« Le Départ de Télémaque », par Charles Meynier (1768-1832). Cette huile sur toile sera vendue à Nantes le 27 mars. / NTERENCHERES

Les œuvres d’art de qualité muséale ne sont pas uniquement vendues sur le marché parisien des ventes aux enchères, qui se résume pour beaucoup à la place de Drouot. Les régions ont aussi leurs records et le phénomène n’est pas nouveau : en 2011, à Toulouse, un rouleau impérial chinois a été adjugé 22 millions d’euros par Maître Labarbe, le record des enchères de l’année. Puis en 2013, le coffre japonais en laqué or du cardinal Mazarin retrouvé en Touraine et vendu 7,31 millions d’euros par l’étude Rouillac à Cheverny, obtient aussi le trophée la plus belle adjudication en France de l’année.

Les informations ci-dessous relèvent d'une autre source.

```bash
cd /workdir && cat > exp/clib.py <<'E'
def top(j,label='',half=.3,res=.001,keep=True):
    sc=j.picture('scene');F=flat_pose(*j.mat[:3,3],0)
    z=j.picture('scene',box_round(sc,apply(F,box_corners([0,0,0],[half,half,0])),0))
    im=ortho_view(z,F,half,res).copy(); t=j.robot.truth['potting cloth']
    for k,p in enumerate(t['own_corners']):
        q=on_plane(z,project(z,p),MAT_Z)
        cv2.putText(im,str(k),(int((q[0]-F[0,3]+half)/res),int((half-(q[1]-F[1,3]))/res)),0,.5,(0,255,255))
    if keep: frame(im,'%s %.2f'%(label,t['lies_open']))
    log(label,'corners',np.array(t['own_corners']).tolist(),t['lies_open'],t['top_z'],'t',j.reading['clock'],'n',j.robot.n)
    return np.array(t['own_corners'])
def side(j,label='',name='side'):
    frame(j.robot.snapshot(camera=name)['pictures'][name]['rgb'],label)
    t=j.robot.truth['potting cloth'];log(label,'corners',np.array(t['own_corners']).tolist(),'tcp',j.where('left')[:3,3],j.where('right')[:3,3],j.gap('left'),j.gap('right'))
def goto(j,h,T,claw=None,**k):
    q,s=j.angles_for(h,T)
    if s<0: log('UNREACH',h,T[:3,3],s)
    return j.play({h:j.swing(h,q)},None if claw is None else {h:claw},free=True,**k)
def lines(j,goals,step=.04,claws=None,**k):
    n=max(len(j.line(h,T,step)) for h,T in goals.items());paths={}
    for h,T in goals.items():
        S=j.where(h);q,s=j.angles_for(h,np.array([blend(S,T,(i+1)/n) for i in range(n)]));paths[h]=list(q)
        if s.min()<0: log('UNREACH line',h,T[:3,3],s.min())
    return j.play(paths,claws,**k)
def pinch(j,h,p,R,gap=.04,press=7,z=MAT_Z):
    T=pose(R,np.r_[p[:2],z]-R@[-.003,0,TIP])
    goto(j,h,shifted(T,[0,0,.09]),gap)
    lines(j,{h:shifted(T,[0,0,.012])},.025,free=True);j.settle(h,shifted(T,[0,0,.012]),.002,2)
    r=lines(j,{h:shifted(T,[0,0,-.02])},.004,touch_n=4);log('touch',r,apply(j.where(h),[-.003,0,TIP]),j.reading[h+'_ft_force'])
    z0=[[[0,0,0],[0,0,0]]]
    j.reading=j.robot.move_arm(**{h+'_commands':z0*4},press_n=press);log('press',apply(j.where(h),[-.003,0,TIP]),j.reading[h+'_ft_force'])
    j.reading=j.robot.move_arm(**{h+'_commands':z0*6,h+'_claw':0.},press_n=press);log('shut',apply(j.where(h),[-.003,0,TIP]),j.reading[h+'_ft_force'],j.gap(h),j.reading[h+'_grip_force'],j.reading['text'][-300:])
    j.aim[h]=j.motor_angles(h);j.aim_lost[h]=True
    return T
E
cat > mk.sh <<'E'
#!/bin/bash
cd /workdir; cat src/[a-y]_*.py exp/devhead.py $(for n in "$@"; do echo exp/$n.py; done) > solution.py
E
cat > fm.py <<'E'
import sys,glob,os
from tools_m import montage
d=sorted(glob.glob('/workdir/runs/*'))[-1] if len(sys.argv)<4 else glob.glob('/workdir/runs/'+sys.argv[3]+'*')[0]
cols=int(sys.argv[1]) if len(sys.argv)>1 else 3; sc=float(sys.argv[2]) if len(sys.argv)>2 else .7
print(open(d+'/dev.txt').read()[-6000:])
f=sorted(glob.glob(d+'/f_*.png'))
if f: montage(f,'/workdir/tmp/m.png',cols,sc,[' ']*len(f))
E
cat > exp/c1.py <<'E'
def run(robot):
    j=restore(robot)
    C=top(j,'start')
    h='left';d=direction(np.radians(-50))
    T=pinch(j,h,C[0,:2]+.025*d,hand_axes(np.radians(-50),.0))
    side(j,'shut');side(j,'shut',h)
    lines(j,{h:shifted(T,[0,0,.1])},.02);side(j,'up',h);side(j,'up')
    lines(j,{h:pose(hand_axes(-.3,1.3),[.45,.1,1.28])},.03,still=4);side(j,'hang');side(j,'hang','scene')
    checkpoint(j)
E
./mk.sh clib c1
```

« Le florilège de records des enchères en région est nouveau », constate Dominique Le Coënt, président du directoire du site Interenchères. Un commissaire-priseur aussi à l’origine d’un résultat remarquable avec à une œuvre majeure du peintre russe Constantin Korovine (1861-1939), proposée à Senlis en mars 2017. Elle appartenait pourtant à un collectionneur d’art parisien…

« Les vendeurs ont réfléchi et ils n’ont pas manqué de me questionner, doutant du fait que je puisse réaliser les mêmes résultats qu’ailleurs. Je leur ai alors présenté un plan de communication avec une publicité dans un média russe spécialisé dans le domaine de l’art. La mise en relation avec des Russes habitant New York s’est faite ainsi », raconte le commissaire-priseur installé dans l’Oise. « Et puis Senlis est plus proche que Paris de l’aéroport de Roissy ! », s’amuse Dominique Le Coënt.

Puissance numérique des plates-formes

En réalité, ce n’est pas la proximité de Paris qui a permis la réussite de cette vente mais bel et bien la constante mondialisation des ventes aux enchères. « Il y a peut-être sept, huit ou dix ans, ces œuvres majeures se seraient vendues davantage à Drouot ou chez les Anglo-Saxons », admet Dominique Le Coënt. Aujourd’hui, la puissance numérique des importantes plates-formes de ventes aux enchères « désenclave » aussi bien les sociétés de ventes aux enchères de province que les acheteurs venus du monde entier.

Les exemples se multiplient : un violon à 570 000 euros à Vichy en 2014 ; un tableau de Gustave Caillebotte (1848-1894) à Deuil-la-Barre pour 740 000 euros ; un vase chinois du XVIIIe siècle, sorti du placard par Maître Carlier à Saint-Etienne et vendu 1,75 million d’euros en 2014 ; trois Bouddhas en bronze à Bordeaux pour 6,2 millions d’euros en 2016 ; une nature morte du peintre néerlandais Pieter Claesz (1597-1661) adjugée 1,19 million d’euros en mai 2017 à Pau…

Et les acheteurs ne se contentent pas de cliquer pour enchérir, ils font aussi le déplacement. « Dès que nous avons communiqué sur ces bronzes, le marché chinois s’est affolé, (…), bon nombre d’amateurs se sont déplacés de Chine pour venir les voir à Bordeaux », se souvient le commissaire-priseur Maître Briscadieu.

Authenticité parfaite

La mondialisation n’est pas la seule explication à ce palmarès régional bien fourni. Dominique Le Coënt évoque l’« authenticité parfaite de l’objet » que recherche l’amateur d’art et qui constitue un facteur de réussite de ces enchères en régions. Le commissaire-priseur de Senlis soutient que lorsque l’amateur d’art fait une acquisition, celui-ci préfère la quête de l’objet d’art qui a une belle histoire, même « au fin fond de la France », plutôt que l’acte d’achat en lui-même.

Ainsi, lorsqu’une toile, comme celle du peintre indonésien Raden Saleh (1811-1880), est retrouvée dans une cave à Auray en Bretagne et obtient un record mondial (7,2 millions d’euros) lors de sa vente à Vannes, elle bénéficie de cette authenticité parfaite qui contribue au succès du résultat d’enchère.

Le président du directoire d’Interenchères, site fort de ses 265 maisons de ventes installées partout en France, est d’ailleurs persuadé que d’autres records en régions vont être battus : « Tous ces résultats démontrent la multiplicité des gros prix d’adjudications. Nous avons des arguments plus puissants, nous accumulons plus de résultats et donc plus de visibilité ». Un bouche-à-oreille d’envergure mondiale venu des régions françaises.